The impact of the work of this year’s laureates is “truly huge,” Johan Aqvist, a member of the Nobel Committee for Chemistry, said on Wednesday. “In order to understand how proteins work, you need to know what they look like, and that’s what this year’s laureates have done.”
Wednesday’s prize was also the second this week to involve artificial intelligence, highlighting the technology’s growing significance in scientific research.
Hassabis and Jumper, the committee said, have used their AI model, AlphaFold2, to calculate the structure of all human proteins. The researchers “also predicted the structure of virtually all the 200 million proteins that researchers have so far discovered when mapping Earth’s organisms,” the committee said.
Hassabis and Jumper were part of a team at Google DeepMind, the company’s central AI lab. The lab’s AI technology can rapidly and reliably predict the physical shape of proteins and enzymes — the microscopic mechanisms that drive the behavior of viruses, bacteria, the human body and all other living things.
Proteins begin as strings of chemical compounds, before twisting and folding into three-dimensional shapes that define what they can and cannot do. Before the arrival of AlphaFold, scientists would spend months or even decades trying to pinpoint the precise shape of individual proteins.
When the Google team unveiled the technology in 2020, many scientists had assumed that such as a breakthrough was still years away. Scientists had struggled for more than 50 years to solve what was called “the protein folding problem.”
Baker “opened up a completely new world of protein structures that we had never seen before,” Aqvist said. In 2003, the committee pointed out, Baker “succeeded in designing a new protein that was unlike any other protein,” which it said was “something that can only be described as an extraordinary development.”

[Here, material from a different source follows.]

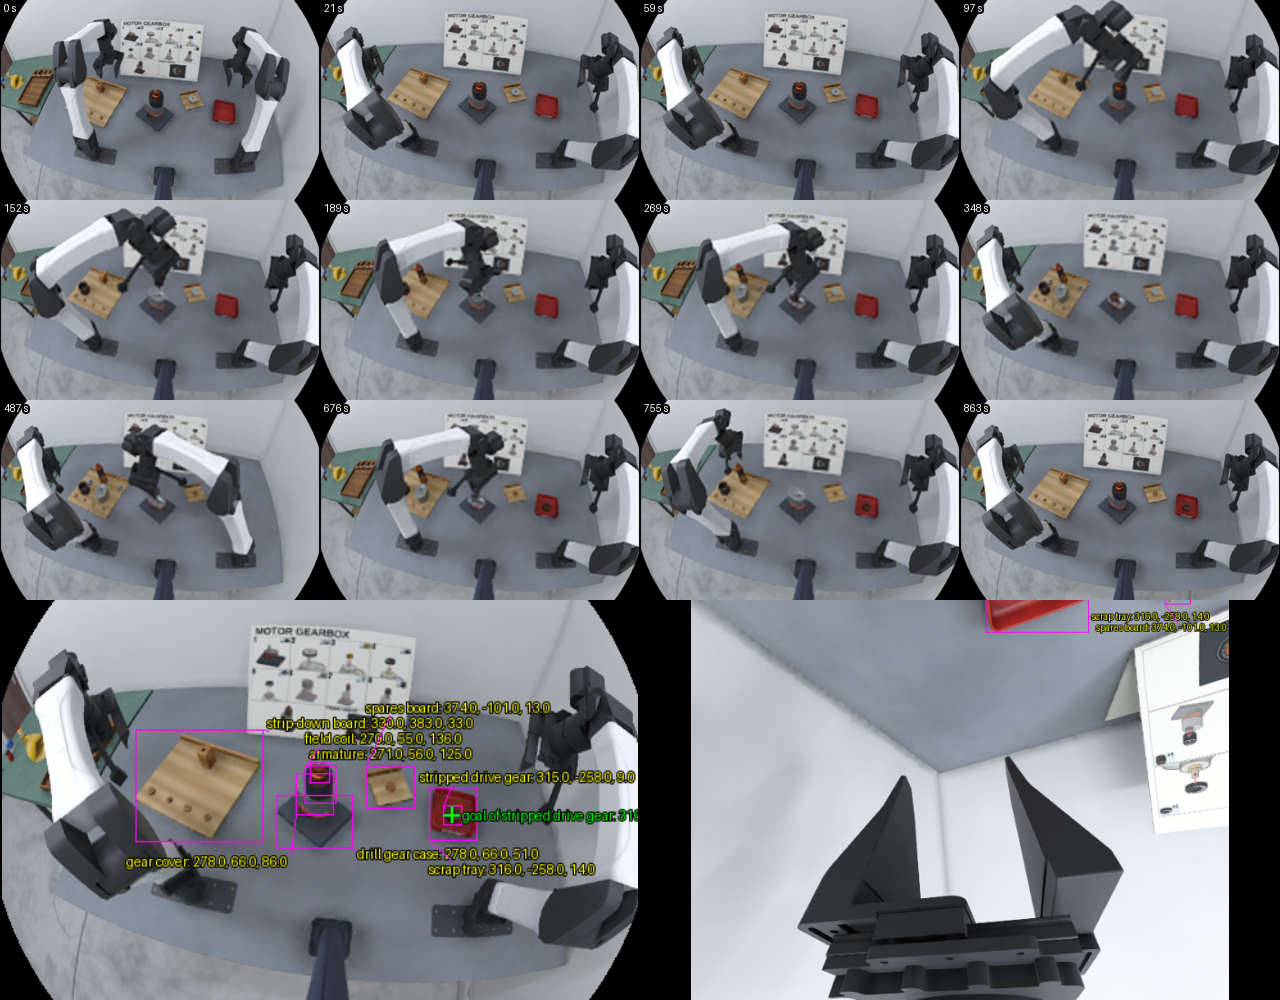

His research group, the committee said, “has produced one imaginative protein creation after another, including proteins that can be used as pharmaceuticals, vaccines, nanomaterials and tiny sensors.” Baker’s proteins have been the basis of several potential medical treatments, like an antiviral nasal spray for Covid-19 and a medication for celiac disease. He has also co-founded more than 20 biotechnology companies.
David Baker’s research group has produced proteins that can be used as pharmaceuticals, vaccines, nanomaterials, and tiny sensors.